Temporal entrapment, thus, is based on crime-focused (deference to judicial reasoning) and ‘character-determinism’ (constructing an ‘incorrigible prisoner’ beyond reform) narratives (Lacey, 2016). This theme logic that signals openly the impossibility of the lifers’ reform; the first narrative even makes the rehabilitation question unnecessary since the crime severity, as the single question asked, already determined in court.
‘Perverse Mentality’: Performing Disguised Punitivism
The second discourse mobilised to use RBCS shows how the SRB disguises punitivism in the review process operationalised through the generic categories of ‘risk’, ‘public order’, ‘dangerousness’, ‘lack/inability of reformation’ and similar terms. While the meaning of ‘punitivism’ as a theoretical concept lacks consensus (Matthews, 2014) it is broadly understood as ‘an unspecified mix of attitudes, enactments, motivations, policies, practices, and ways of thinking that, taken together, express greater intolerance of deviance and deviants, and greater support for harsher policies and severer punishments’ (Tonry, 2007: 7).
During the interviews, two narratives emerged that indicate the ‘punitive creep’ in the SRB's decision-making for serious offenders: (a) general deterrence and crime prevention, and (b) punitive public opinion.
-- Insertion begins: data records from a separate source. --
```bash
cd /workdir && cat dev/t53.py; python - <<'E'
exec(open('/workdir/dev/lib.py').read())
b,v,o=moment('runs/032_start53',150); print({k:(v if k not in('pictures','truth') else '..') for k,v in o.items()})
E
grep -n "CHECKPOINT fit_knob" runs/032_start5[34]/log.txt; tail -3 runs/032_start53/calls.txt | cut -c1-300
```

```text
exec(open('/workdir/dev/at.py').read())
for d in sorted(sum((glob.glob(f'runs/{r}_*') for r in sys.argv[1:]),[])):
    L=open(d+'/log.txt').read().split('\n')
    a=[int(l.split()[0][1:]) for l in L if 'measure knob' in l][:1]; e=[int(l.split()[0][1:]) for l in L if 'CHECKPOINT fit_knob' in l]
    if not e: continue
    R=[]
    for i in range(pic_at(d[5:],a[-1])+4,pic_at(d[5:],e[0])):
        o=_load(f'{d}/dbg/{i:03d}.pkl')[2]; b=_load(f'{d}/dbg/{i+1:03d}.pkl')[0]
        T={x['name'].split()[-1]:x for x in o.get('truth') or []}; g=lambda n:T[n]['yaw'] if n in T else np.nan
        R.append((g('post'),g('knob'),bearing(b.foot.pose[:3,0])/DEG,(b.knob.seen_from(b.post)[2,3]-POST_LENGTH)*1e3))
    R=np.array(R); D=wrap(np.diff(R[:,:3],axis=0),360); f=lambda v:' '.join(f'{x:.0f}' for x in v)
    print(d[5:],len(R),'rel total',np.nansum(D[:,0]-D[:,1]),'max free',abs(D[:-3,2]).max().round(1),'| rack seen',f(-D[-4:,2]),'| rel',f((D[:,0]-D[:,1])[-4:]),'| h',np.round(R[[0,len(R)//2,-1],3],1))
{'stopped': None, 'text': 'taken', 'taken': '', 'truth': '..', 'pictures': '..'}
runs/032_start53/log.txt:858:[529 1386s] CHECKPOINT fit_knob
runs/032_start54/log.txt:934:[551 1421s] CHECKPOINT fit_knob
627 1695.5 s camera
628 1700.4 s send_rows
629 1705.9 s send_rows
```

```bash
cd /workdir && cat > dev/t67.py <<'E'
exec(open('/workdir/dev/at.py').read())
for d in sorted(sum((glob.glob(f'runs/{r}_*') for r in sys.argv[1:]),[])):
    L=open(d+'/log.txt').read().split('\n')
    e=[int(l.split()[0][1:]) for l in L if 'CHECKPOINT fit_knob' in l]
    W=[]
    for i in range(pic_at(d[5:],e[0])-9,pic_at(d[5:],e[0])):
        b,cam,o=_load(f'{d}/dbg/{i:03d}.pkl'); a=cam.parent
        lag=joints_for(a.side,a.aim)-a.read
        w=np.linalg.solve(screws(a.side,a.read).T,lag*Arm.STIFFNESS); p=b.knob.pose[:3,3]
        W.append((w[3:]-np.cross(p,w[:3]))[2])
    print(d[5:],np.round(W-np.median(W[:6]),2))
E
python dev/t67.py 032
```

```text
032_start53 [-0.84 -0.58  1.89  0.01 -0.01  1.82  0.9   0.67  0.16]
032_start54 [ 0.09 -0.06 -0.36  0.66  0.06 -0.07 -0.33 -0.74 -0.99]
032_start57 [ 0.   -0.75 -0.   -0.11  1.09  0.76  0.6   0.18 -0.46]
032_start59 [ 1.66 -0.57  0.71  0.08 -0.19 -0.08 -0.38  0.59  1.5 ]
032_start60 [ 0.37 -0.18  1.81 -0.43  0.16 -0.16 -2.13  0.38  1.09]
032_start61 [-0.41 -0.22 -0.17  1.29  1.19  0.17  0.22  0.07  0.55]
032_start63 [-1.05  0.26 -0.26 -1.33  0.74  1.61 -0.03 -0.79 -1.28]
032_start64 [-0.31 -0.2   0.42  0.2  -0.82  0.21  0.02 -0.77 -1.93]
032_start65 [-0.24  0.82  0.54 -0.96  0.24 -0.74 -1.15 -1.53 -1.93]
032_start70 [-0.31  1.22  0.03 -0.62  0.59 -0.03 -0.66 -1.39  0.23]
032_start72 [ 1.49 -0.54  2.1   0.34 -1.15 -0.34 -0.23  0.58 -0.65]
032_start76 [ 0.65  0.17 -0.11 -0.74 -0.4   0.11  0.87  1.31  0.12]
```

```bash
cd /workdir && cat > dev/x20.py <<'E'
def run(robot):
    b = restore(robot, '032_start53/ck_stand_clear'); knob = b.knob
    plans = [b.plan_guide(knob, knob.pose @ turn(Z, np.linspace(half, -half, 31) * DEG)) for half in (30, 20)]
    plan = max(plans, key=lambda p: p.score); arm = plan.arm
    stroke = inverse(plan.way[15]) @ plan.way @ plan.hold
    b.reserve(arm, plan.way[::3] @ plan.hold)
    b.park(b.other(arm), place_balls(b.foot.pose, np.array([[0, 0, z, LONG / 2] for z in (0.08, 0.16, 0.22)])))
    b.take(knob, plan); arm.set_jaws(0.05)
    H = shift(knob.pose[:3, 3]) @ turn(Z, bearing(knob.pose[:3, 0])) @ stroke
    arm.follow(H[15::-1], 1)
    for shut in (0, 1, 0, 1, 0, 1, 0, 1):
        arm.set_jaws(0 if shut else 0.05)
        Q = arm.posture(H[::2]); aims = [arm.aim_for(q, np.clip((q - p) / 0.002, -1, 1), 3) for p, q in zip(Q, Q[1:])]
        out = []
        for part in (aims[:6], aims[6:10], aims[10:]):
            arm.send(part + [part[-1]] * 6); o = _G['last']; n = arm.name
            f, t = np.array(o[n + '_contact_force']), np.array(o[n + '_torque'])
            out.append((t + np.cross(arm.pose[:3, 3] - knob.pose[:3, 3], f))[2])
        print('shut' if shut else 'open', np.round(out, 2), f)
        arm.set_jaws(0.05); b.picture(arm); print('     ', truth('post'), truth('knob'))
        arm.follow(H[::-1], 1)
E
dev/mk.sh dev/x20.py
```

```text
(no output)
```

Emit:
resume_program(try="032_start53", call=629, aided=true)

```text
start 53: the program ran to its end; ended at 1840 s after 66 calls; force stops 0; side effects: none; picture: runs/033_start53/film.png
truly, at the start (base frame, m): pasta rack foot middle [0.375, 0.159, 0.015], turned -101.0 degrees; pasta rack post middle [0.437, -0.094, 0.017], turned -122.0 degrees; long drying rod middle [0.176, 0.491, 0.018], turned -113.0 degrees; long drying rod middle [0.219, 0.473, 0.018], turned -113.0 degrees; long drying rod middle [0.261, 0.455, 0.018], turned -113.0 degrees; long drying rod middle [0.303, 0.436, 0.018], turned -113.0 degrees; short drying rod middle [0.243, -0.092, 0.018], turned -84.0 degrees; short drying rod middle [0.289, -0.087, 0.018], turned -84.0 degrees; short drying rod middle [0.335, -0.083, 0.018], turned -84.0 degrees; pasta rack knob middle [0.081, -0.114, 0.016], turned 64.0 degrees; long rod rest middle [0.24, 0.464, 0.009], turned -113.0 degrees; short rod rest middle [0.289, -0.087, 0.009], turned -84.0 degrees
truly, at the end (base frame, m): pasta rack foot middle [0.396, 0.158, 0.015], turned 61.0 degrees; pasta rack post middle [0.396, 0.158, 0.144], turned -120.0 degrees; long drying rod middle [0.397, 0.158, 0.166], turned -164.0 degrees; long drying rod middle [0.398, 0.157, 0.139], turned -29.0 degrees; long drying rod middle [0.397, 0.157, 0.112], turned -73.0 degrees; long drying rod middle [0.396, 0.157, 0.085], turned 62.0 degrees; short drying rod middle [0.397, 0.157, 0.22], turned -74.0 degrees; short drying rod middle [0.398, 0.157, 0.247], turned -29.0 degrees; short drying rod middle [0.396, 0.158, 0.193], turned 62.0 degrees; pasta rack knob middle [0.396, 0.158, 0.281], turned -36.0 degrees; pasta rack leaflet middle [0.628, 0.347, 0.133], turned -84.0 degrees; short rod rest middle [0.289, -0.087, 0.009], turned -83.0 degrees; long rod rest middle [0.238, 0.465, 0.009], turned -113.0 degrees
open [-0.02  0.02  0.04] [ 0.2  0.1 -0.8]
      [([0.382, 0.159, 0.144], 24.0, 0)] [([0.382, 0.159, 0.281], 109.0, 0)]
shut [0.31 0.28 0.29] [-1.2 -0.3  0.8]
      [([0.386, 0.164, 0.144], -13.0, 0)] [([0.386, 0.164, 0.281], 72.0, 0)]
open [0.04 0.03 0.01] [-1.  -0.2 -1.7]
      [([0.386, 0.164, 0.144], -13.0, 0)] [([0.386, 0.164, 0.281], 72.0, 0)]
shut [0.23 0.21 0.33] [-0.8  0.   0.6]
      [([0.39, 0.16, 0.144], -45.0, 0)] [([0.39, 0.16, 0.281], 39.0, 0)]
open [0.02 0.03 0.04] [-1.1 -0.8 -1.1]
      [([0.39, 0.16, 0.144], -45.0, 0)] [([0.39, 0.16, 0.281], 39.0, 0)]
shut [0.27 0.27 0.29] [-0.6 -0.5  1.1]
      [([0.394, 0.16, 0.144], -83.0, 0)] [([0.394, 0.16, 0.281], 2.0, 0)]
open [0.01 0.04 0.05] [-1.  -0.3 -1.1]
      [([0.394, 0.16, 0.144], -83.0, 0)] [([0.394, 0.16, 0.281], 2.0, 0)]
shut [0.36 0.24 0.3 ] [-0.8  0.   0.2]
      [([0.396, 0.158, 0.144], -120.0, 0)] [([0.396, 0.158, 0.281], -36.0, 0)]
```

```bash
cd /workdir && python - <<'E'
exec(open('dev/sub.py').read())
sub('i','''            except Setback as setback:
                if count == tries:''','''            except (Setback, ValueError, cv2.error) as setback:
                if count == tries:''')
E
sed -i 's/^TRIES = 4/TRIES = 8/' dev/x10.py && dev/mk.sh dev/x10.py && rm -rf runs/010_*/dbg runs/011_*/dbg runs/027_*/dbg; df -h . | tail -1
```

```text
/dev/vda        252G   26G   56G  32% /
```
These themes assisted the SRB in reconceptualising the review process as serving penological goals that are extraneous to and transcend the legal framework.
General Deterrence and Crime Prevention
The members further disguised punitivism by situating the review of serious offenders in the wider discourse on ‘public interest’ that combined the different, but related, discourses of general deterrence and crime prevention. The review process was viewed as serving a utilitarian function, with a ‘tough stance’ (interviewee 4) contributing to fostering deterrence and crime prevention in the public interest. The deterrence logic is prospective and consequentialist in nature, invoked to prevent crimes by addressing future behaviour. The decision in serious cases was perceived as ‘sending a message to the society’ (interviewee 8), that ‘we will not go easy on rapists’ (interviewee 6). Typologies like ‘the wrong message to society’, ‘fear of punishment’, and ‘cannot appear as going easy’ featured strongly in the interviewees’ logic underscoring RBCS.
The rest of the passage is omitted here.